My basic Valby pissed through it all easily and my ult Bunny would have done the same, but the challenge offered should not be the sole and default one available. Leaving what they sharted out as it was and expecting players to just accept it and git gud would have been a huge own goal. They did right to react quickly and respond to what their own telemetry no doubt told them - that people were responding by simply shutting the game down in frustration and not playing at all thanks to anti-fun gameplay and over-tuned default difficulty, rather than reworking their builds or going out farming another descendant they didn't want this far but now feel forced to in order to finally end up with the one they actually do - Hailey.
Mega-dungeons, raids, whatever - fine - that's how the game should work as it did through the story, presenting problems to the player so they work to get stronger to surpass them - probably leaning into whatever is the new hotness and spending some money along the way. But seasonal daily content should be complete gimmies with optional adjustments for harder difficulty tuning and better reward for those who are invested and care.
Have a quick question as a long time Destiny 2 player (I know, take your shots). Debating giving this a go or Warframe. How is the new player experience with this one in comparison? Looking for someone that has played both to give me the low-down.

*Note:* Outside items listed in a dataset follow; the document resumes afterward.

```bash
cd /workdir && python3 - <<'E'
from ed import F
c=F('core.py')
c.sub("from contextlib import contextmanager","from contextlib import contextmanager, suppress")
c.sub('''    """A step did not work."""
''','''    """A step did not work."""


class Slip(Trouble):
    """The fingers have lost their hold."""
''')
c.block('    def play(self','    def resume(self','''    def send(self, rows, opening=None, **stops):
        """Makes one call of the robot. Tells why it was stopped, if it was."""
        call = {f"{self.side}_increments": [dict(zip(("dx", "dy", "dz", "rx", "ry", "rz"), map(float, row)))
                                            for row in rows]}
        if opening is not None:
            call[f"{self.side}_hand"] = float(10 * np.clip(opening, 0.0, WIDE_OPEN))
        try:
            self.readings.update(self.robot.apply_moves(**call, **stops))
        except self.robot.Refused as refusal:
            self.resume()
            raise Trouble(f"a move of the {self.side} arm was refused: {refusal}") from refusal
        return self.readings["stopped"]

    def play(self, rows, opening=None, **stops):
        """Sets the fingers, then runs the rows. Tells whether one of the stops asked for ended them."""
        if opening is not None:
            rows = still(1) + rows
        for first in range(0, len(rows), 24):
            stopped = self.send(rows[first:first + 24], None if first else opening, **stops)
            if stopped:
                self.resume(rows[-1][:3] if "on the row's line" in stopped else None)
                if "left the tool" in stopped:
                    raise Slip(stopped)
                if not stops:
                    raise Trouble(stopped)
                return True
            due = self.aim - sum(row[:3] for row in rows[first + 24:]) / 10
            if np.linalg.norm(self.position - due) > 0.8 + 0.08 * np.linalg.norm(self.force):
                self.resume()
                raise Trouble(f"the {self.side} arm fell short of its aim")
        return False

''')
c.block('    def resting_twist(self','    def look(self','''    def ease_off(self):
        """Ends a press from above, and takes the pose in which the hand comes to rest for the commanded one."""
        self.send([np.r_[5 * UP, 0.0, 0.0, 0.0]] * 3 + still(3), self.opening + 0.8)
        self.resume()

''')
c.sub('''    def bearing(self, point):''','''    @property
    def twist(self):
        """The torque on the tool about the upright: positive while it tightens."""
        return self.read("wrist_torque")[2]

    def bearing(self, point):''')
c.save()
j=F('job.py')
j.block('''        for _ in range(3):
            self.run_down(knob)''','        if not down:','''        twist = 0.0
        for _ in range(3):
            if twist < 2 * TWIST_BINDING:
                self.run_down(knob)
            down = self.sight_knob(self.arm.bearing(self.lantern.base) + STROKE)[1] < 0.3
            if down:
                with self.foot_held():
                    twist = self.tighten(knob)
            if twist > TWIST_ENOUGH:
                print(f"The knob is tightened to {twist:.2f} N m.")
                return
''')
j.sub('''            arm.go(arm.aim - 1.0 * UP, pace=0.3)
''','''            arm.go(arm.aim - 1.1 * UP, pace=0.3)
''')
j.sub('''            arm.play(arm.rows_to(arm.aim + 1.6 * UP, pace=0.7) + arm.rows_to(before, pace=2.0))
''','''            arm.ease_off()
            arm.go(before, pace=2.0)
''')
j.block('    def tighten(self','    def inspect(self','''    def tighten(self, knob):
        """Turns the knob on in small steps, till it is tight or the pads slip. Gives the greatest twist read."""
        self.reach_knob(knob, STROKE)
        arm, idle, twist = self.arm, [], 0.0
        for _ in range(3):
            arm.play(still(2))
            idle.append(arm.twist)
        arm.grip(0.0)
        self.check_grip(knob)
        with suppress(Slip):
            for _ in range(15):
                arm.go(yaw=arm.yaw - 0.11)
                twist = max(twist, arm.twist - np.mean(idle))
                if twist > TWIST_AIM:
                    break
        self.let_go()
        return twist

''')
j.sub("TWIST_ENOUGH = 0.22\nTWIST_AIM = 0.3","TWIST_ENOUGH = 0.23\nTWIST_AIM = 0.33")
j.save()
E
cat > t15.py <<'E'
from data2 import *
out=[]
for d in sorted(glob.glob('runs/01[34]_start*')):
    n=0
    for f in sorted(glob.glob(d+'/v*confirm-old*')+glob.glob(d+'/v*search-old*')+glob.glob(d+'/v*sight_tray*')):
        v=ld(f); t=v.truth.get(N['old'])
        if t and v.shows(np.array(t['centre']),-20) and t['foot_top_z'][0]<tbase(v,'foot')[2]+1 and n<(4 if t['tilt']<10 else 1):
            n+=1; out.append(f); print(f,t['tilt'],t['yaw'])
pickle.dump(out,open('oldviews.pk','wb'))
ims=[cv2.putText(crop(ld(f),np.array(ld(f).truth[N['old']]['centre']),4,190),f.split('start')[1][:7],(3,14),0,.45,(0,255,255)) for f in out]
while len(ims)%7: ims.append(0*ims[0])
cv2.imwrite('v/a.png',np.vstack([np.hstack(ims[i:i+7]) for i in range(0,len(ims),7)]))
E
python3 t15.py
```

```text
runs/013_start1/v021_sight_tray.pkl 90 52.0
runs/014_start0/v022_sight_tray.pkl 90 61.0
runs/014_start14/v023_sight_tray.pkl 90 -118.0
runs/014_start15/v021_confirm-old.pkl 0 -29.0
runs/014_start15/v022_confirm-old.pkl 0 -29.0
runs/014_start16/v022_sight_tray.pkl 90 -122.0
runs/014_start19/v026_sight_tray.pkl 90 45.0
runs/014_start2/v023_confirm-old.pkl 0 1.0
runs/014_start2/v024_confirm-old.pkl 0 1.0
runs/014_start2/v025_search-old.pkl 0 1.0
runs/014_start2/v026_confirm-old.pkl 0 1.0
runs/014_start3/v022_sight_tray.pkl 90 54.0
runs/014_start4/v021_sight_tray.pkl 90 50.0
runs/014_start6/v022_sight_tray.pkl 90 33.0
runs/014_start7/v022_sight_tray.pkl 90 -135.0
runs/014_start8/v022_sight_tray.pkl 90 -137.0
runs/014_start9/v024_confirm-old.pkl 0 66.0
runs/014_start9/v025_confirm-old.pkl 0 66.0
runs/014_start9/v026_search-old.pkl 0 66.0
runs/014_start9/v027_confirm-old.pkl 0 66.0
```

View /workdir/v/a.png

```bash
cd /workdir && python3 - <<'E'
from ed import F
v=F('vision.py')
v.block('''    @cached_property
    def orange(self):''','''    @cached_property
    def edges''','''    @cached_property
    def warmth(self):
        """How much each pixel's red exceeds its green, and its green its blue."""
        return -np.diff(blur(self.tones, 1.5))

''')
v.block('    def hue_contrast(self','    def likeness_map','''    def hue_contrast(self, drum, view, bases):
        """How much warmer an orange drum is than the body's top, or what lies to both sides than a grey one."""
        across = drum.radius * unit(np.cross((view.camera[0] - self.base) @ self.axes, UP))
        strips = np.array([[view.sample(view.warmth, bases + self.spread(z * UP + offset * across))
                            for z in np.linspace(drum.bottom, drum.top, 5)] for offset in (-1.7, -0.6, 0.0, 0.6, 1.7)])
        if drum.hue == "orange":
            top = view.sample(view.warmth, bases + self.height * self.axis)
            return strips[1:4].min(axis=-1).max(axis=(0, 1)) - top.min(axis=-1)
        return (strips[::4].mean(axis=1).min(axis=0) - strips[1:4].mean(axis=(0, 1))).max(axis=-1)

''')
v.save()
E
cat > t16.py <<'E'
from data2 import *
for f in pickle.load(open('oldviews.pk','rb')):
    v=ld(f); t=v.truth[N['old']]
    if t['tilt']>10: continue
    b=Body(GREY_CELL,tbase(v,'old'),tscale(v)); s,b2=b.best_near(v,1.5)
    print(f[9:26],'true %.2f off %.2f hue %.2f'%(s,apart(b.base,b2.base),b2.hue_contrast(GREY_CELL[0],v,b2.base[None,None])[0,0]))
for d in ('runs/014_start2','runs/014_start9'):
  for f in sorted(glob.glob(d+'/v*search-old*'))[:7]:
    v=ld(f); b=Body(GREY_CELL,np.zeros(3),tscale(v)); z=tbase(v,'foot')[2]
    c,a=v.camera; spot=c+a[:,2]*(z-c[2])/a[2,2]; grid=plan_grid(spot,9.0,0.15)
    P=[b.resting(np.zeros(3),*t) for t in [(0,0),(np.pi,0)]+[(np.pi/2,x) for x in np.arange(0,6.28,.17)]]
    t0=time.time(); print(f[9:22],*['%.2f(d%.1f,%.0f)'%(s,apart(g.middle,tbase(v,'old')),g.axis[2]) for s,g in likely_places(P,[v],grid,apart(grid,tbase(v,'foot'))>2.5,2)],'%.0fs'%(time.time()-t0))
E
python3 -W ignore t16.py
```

TFD, as a new game with devs that are quick to respond to feedback, is a wonderful one to get into right now - very accessible and enjoyable to engage with, and without a plethora of options or paths to navigate, just an obvious critical path and a lot of choice and variety in how you play with the characters on offer - far more than Destiny ever managed in over a decade, with a true power fantasy that gets delivered upon when you soon out-level prior content and stomp it into the ground vs still having to put 2 shots into level 4 Randal the Vandal twatting around in the Cosmodrome no matter how high your level goes. But... it probably depends how much time you have to play and what you're looking to get out of it in the longer term. If it's just a few hours here and there, a couple dozen a week tops, then this game could keep you occupied for months to the point where new content drops. But if you've got a ton of time on your hands and want to focus hard on it you might end up feeling done in a month, left only with some numbers-go-up side-shuffles if you truly can't leave the game alone waiting on new content, whereas Warframe has more than a decade of content, streamlining, care and attention. But then, as a new player, I dropped that game hard the 4 times I attempted to give it a real go - just left me cold and confused, it's drab and boring, whereas TFD speaks to me in ways only Destiny and Outriders have and has the opportunity to realise the kind of potential both these games offered glimpses of but ultimately failed to deliver on and fulfil.